Id. (quoting Beth V. by Yvonne V. v. Carroll, 87 F.3d 80, 89 (3d Cir. 1996) (internal citations omitted).

Plaintiffs in this case have not exhausted their available administrative remedies to bring a claim under the IDEA. As Plaintiffs' claims under Section 504 arise out of an alleged violation of the IDEA and request relief that is available under the IDEA, similar exhaustion is required for that claim as well. See, e.g., id.; B.D., 130 F. Supp. 2d at 426. As a result, both Counts One and Three will be dismissed for a lack of subject matter jurisdiction, without prejudice to Plaintiffs' right to administratively exhaust their claims.

E. State Law Claims

Finally, having dismissed all claims over which this Court had original jurisdiction, the Court declines to exercise supplemental jurisdiction over Plaintiffs' state law claims in Counts Four and Five. Under 28 U.S.C. § 1367(c), "[t]he district courts may decline to exercise supplemental jurisdiction over a [state law] claim . . . if the district court has dismissed all claims over which it has original jurisdiction." § 1367(c). As a general rule, absent exceptional circumstances, "jurisdiction [over claims based on state law] should be declined where the federal claims are no longer viable." Shaffer v. Albert Gallatin Area Sch. Dist., 730 F.2d 910, 912 (3d Cir. 1984); see also Borough of West Mifflin v. Lancaster, 45 F.3d 780, 788 (3d Cir. 1995) ("where the claim over which the district court has original jurisdiction is dismissed before trial, the district court must decline to decide the pendent state claims unless considerations of judicial economy, convenience, and fairness to the parties provide an affirmative justification for doing so").

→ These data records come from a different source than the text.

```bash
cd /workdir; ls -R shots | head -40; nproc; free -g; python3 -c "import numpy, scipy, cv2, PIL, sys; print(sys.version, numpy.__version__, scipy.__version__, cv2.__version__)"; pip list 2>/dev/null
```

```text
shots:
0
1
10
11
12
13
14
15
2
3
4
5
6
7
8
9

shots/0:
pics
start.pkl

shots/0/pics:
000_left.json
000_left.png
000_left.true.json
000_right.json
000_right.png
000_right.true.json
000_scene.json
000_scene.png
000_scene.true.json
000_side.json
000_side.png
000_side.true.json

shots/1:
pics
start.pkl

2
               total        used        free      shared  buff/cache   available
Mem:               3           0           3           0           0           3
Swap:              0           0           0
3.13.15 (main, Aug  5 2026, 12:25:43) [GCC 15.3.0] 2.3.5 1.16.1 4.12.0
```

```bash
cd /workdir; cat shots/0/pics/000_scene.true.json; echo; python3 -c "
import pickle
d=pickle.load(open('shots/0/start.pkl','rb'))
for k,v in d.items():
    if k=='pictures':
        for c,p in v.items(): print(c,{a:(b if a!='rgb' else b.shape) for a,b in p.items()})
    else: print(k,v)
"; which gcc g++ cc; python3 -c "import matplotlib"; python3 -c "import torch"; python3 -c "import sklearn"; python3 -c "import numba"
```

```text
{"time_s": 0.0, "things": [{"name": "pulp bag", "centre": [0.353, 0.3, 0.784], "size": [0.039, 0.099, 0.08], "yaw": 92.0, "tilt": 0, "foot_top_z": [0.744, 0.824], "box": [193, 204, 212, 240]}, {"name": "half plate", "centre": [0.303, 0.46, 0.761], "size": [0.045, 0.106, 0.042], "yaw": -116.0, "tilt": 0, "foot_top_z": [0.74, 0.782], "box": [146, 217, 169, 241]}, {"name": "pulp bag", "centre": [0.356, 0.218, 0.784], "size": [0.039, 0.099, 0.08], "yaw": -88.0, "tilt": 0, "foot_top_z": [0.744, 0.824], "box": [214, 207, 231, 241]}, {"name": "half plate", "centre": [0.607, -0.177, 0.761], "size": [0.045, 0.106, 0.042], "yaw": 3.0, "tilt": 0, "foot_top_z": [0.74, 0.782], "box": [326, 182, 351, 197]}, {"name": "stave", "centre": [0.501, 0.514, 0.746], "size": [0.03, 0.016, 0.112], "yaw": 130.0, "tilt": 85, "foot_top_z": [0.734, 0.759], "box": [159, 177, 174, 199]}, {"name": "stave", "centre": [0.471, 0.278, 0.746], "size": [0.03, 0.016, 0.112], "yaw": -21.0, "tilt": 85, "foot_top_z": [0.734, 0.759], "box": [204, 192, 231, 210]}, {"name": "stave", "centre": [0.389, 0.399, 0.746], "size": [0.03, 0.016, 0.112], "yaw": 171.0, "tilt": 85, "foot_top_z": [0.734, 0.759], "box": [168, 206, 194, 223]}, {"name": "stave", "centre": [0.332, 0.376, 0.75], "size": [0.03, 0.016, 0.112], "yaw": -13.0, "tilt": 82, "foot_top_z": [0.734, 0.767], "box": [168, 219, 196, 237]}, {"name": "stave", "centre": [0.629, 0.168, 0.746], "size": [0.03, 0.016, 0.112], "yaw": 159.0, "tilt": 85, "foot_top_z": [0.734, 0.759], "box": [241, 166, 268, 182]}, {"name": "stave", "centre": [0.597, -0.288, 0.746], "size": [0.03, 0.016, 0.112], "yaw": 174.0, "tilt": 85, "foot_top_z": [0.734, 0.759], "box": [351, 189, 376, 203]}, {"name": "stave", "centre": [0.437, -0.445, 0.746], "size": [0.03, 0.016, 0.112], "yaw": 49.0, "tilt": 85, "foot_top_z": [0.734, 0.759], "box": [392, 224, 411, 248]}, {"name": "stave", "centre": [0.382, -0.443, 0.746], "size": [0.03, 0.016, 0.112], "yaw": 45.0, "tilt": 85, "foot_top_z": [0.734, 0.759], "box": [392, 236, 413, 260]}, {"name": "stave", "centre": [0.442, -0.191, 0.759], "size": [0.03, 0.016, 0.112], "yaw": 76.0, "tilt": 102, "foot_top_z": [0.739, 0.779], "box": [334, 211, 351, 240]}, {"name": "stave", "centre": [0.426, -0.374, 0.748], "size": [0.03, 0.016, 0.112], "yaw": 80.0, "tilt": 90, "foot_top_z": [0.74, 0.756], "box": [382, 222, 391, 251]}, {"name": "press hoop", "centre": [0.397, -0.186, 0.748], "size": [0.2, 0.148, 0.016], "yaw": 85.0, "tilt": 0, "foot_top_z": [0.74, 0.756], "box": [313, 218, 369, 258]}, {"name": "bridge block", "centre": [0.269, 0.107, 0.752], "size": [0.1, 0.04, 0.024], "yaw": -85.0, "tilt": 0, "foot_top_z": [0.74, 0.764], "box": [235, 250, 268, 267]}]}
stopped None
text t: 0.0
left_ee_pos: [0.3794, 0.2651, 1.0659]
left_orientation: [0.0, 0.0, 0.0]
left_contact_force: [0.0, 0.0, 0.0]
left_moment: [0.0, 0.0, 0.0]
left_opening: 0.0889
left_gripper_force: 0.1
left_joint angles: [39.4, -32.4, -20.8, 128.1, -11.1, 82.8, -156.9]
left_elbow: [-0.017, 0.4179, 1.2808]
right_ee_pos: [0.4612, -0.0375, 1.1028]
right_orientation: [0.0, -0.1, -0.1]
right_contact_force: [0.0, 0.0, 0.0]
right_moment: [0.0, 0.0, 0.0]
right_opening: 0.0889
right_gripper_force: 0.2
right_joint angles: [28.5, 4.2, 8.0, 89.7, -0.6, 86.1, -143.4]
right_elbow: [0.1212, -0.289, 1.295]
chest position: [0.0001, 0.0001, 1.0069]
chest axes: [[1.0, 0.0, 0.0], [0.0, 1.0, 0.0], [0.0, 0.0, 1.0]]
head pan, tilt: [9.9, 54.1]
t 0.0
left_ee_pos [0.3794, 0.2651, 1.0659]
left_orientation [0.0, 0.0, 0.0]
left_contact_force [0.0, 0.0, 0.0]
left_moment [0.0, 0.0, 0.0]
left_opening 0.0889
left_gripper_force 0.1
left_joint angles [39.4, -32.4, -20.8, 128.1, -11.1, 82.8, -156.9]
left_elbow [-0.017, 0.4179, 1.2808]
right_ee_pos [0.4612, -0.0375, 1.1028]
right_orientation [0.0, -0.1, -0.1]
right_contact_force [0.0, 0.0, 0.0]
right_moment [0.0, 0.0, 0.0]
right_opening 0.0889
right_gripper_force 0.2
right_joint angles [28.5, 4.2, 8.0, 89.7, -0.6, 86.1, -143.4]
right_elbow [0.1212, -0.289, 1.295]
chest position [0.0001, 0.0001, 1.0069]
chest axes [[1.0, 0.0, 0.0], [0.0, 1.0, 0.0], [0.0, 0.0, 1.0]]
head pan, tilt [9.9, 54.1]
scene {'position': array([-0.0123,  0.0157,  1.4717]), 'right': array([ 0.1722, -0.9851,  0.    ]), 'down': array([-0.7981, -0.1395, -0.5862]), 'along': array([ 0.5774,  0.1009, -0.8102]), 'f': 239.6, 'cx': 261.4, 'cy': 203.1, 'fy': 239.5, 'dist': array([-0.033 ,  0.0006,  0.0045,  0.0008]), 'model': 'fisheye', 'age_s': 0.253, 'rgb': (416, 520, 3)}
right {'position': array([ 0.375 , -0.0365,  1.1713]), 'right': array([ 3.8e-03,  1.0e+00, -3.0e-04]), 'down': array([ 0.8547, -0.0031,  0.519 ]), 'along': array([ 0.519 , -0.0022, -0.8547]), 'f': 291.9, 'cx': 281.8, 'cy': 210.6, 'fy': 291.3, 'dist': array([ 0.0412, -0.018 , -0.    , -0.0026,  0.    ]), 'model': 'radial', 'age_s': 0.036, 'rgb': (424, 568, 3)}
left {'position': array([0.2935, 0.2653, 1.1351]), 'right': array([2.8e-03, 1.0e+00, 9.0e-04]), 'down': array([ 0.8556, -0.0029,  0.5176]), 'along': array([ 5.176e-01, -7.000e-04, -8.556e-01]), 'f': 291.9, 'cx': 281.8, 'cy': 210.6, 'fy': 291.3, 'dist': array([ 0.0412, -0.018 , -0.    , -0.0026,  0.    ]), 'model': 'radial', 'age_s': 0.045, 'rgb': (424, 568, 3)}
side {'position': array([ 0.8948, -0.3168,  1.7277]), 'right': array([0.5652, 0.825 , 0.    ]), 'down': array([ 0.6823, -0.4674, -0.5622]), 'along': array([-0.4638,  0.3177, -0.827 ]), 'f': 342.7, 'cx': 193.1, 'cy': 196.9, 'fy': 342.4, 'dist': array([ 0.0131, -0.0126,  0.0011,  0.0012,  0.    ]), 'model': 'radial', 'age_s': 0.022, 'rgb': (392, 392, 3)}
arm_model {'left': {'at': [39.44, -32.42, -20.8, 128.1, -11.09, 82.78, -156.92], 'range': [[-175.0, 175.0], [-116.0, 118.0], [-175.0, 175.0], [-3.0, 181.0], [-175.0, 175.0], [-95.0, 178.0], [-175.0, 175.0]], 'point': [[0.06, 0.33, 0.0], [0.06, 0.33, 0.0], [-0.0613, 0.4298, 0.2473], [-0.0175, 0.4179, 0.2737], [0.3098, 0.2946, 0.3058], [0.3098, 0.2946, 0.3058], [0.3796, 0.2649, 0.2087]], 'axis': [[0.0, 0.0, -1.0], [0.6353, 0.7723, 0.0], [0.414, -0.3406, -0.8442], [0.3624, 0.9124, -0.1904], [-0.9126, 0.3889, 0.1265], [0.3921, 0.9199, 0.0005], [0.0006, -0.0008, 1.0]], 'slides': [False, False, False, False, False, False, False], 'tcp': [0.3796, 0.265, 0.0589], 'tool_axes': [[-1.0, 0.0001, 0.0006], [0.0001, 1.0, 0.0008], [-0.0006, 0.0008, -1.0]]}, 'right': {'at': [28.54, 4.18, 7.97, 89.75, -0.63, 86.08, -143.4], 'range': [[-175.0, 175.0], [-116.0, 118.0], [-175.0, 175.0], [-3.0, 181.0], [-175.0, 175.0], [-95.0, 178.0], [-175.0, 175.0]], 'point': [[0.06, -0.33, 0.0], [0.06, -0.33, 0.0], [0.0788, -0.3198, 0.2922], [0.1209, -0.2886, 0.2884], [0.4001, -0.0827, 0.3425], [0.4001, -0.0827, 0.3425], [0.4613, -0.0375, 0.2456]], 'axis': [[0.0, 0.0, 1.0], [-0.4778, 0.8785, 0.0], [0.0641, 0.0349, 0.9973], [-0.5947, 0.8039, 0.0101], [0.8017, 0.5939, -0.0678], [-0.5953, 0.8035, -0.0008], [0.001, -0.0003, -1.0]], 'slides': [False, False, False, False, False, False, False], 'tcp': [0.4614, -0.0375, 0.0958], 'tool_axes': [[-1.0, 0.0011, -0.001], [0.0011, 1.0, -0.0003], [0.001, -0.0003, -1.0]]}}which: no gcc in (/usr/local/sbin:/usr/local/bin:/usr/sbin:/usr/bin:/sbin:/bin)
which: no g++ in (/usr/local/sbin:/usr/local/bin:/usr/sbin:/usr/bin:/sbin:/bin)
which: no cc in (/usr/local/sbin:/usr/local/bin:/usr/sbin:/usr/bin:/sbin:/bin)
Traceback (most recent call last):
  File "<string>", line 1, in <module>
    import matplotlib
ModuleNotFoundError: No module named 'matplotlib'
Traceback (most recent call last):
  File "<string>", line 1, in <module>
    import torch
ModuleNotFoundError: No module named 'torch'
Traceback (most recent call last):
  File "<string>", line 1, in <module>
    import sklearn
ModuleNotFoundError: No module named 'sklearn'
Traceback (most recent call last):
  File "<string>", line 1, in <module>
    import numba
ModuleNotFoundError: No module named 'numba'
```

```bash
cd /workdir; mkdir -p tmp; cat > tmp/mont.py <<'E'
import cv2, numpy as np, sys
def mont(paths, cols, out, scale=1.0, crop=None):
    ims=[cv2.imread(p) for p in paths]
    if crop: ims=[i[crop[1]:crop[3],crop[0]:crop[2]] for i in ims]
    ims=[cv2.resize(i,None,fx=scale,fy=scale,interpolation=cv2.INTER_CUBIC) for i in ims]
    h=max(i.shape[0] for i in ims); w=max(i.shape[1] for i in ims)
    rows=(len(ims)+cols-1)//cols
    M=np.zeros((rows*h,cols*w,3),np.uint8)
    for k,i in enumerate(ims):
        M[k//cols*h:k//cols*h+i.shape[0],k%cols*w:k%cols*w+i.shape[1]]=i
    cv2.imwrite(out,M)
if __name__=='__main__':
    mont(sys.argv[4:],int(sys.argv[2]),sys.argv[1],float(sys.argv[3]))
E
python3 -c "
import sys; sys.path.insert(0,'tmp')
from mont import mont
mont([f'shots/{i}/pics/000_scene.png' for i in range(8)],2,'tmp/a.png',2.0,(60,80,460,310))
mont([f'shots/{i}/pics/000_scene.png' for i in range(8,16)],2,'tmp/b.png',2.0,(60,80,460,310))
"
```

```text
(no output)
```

In the case currently before the Court, the Plaintiffs' claims for violation of the New Jersey Law Against Discrimination and common law breach of contract do not implicate the "considerations of judicial economy, convenience and fairness to the parties" that would provide the appropriate justification for maintaining jurisdiction over the claims. Id. Since the Defendants' motion comes at such an early time in the litigation, prior to any discovery or other pretrial practice, there is no justification for retaining jurisdiction sufficient to overcome the presumption that this Court "must decline to decide the pendent state claims." Id.

III. Conclusion

For the reasons discussed above, the Court will grant the Defendants' motion to dismiss in full. Specifically, the Court will: (1) dismiss Count One of the Plaintiffs' Complaint with prejudice as to the individually named Defendants and without prejudice as to the Egg Harbor Township Board of Education for lack of subject matter jurisdiction; (2) dismiss Count Two of the Plaintiffs' Complaint with prejudice as to all Defendants for failure to state a claim upon which relief may be granted; (3) dismiss Count Three of the Plaintiffs' Complaint with prejudice as to all individually named Defendants and without prejudice as to the Egg Harbor Township Board of Education for lack of subject matter jurisdiction; (4) dismiss Count Four of the Plaintiffs' Complaint without prejudice as to all Defendants for lack of federal jurisdiction; and (5) dismiss Count Five of the Plaintiffs' Complaint without prejudice as to all Defendants for lack of federal jurisdiction. The accompanying Order will be entered.